A diet is a fixed plan of eating and drinking where the daily intake and the type of food are specifically planned out, usually in order to achieve weight loss. However, not all diets are designed for weight loss; there are diets for lowering cholesterol, living a healthier life, and many others. Given that, we’ve compiled the basics of the most popular diets out there.
The Atkins diet is a low-carbohydrate diet that focuses on controlling the levels of insulin, usually recommended for weight loss. In other words, you can eat as much fat and protein as you want, as long as you avoid carbohydrates.
When the daily intake of refined carbohydrates is high, the insulin level becomes unstable, continually rising and falling. High insulin levels make it less likely for the body to use stored fat as a source of energy, which causes weight gain.
Dr. Robert Atkins, an American physician, promoted the Atkins diet in the early 1970s. He encouraged people to eat more high-fiber vegetables and avoid the consumption of sugar, high-fructose corn soup and flour. Although the Atkins diet has been popular around the world, it comes with certain risks. According to the Physician Commission for Responsible Medicine, low-carb diets can cause osteoporosis, kidney disease, and the formation of kidney stones.
The ketogenic diet is a very low-carb, high-fat diet that offers many health benefits. According to more than 20 randomized studies, this type of diet is used as a treatment for epilepsy, diabetes, cancer, and Alzheimer disease.
The diet involves reducing the intake of carbohydrates, thus allowing the body to use fat as fuel and burn it. Ketogenic diet shifts your metabolism away from carbs through a process called ketosis.
When the sugar is in short supply, the liver increases the production of small molecules called ketones. They are usually used as an alternative fuel source for the body, especially when you eat less carbs. The brain is a demanding organ that spends a lot of energy on various processes, and it can feed only on glucose or ketones.

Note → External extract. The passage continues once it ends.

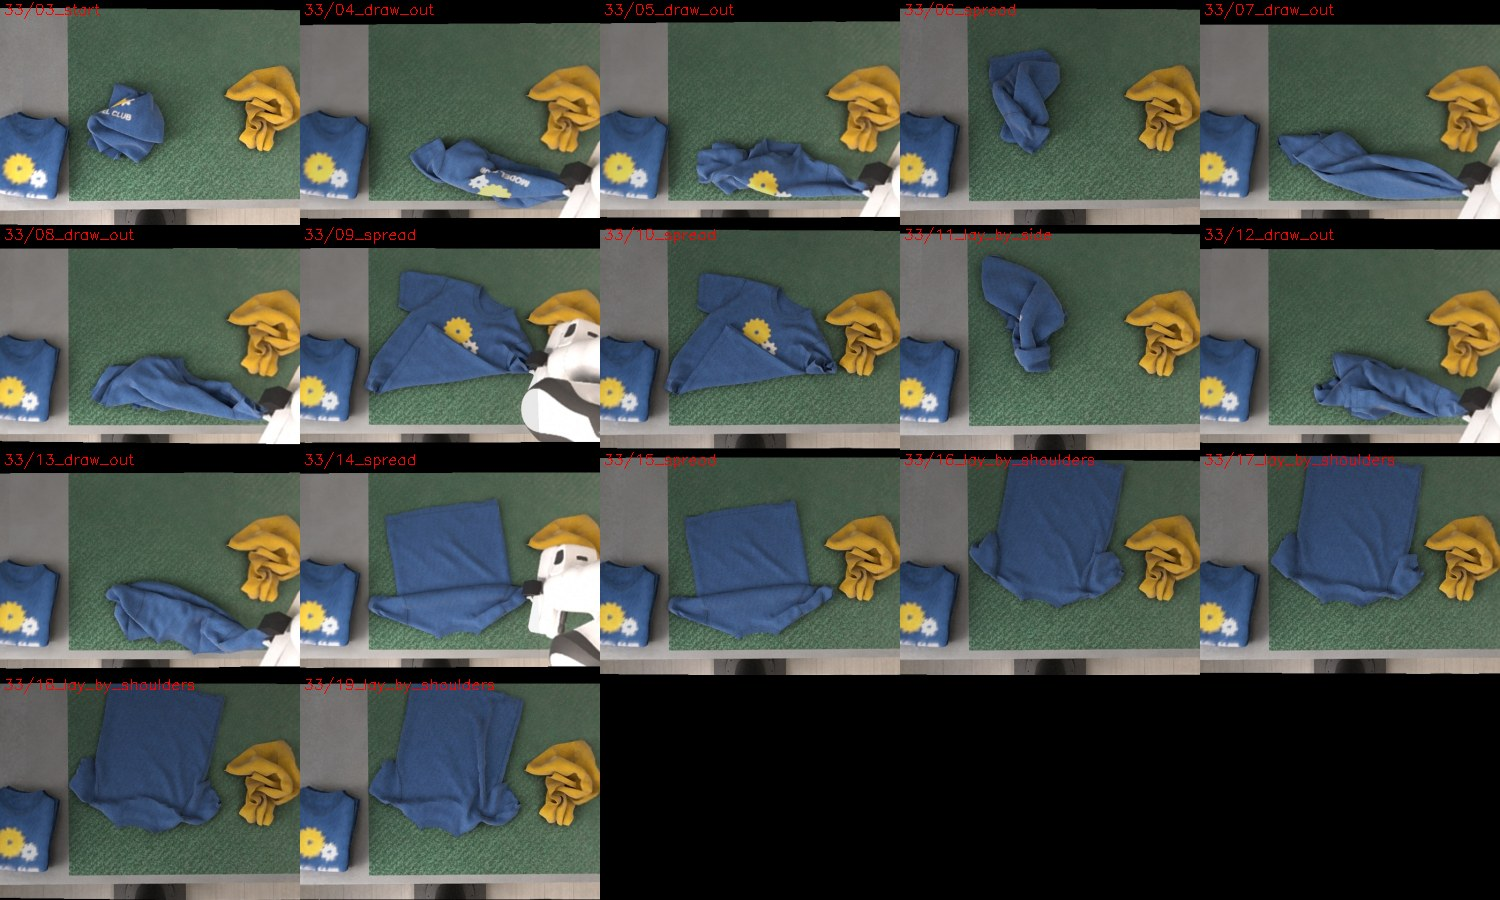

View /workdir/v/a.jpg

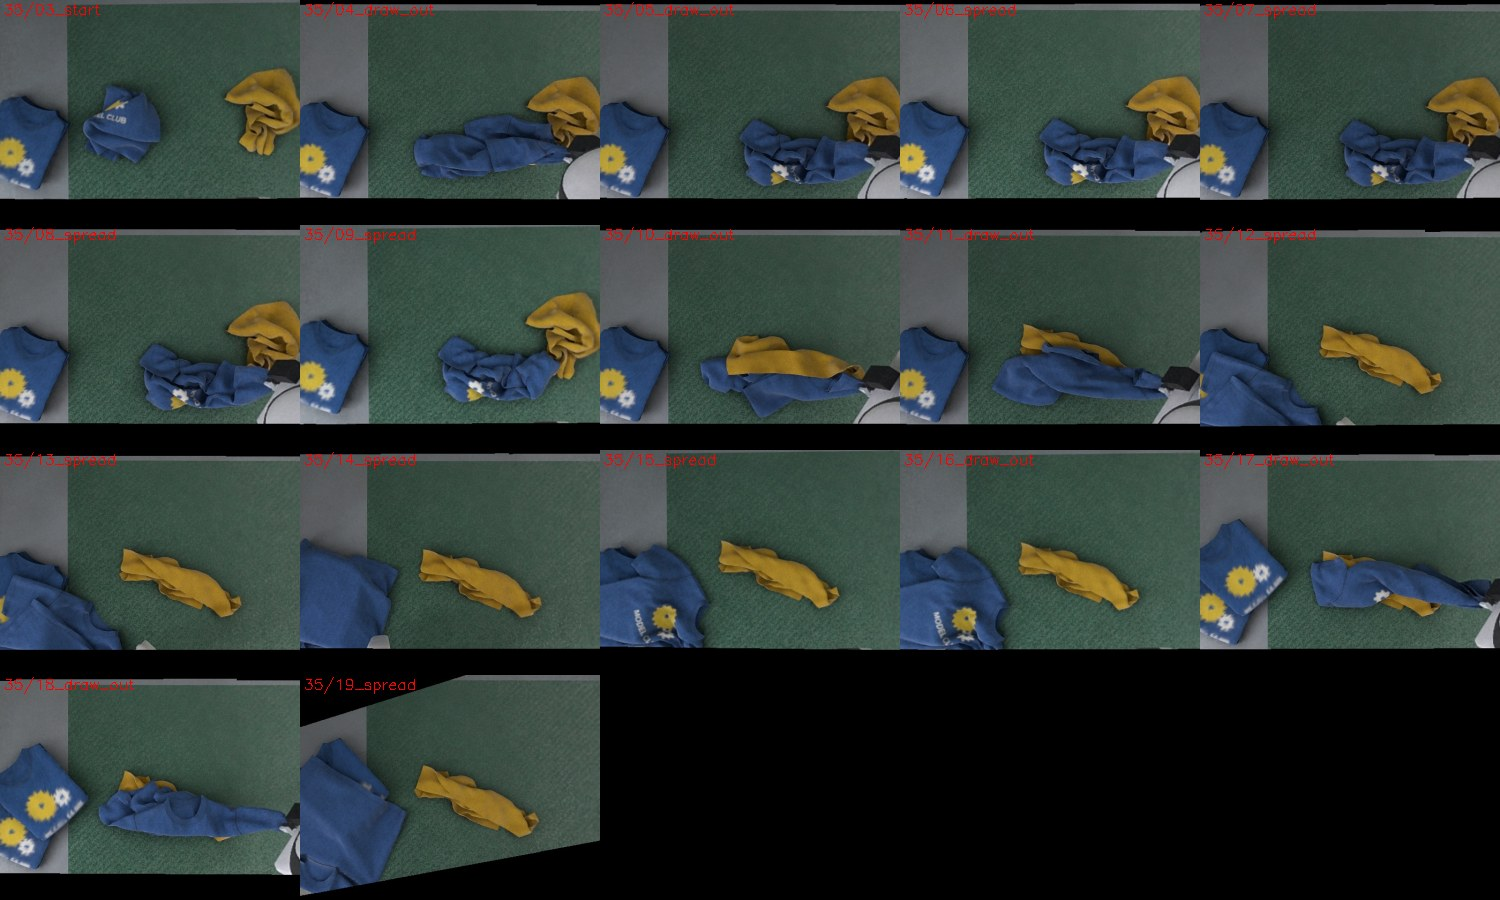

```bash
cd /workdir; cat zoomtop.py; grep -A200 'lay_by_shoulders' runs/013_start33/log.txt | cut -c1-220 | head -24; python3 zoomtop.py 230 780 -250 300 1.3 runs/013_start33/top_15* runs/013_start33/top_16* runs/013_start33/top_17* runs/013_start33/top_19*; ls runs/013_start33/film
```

The Ketogenic diet causes your entire body to switch its fuel supply, burning fat 24/7. When insulin levels are insufficient, our bodies start burning fat at a rapid pace. This diet is good if you are trying to lose weight, but it has numerous health benefits as well.
A vegan diet contains only food made from plants, including vegetables, grains, nuts, and fruits. Vegans don’t eat animal source foods, dairy products and eggs, which often results in numerous health benefits, the most notable one being improved sugar control. This is how a healthy vegan diet looks like:
- At least five portions of a variety of vegetables and fruits every day
- Meals cooked with potatoes, rice, bread, and pasta
- Dairy substitutes, such as soya drinks and yogurts (preferably low fat and low sugar options)
- Pulses that are high in protein, like beans
- Small amounts of unsaturated oils and spreads
- Plenty of fluids (6-8 cups is the recommended dose)
Veganism is very popular nowadays, and for many people it represents a way of living. Vegans undergo this strict diet for ethical, environmental, or health reasons. The point is to exclude all forms of animal exploitation whether for food or for other purposes. However, a vegan diet requires a lot of planning and understanding what it takes to get all the nutrients your body needs. If not done right, it can cause severe calcium, iron, and vitamin B12 deficiency.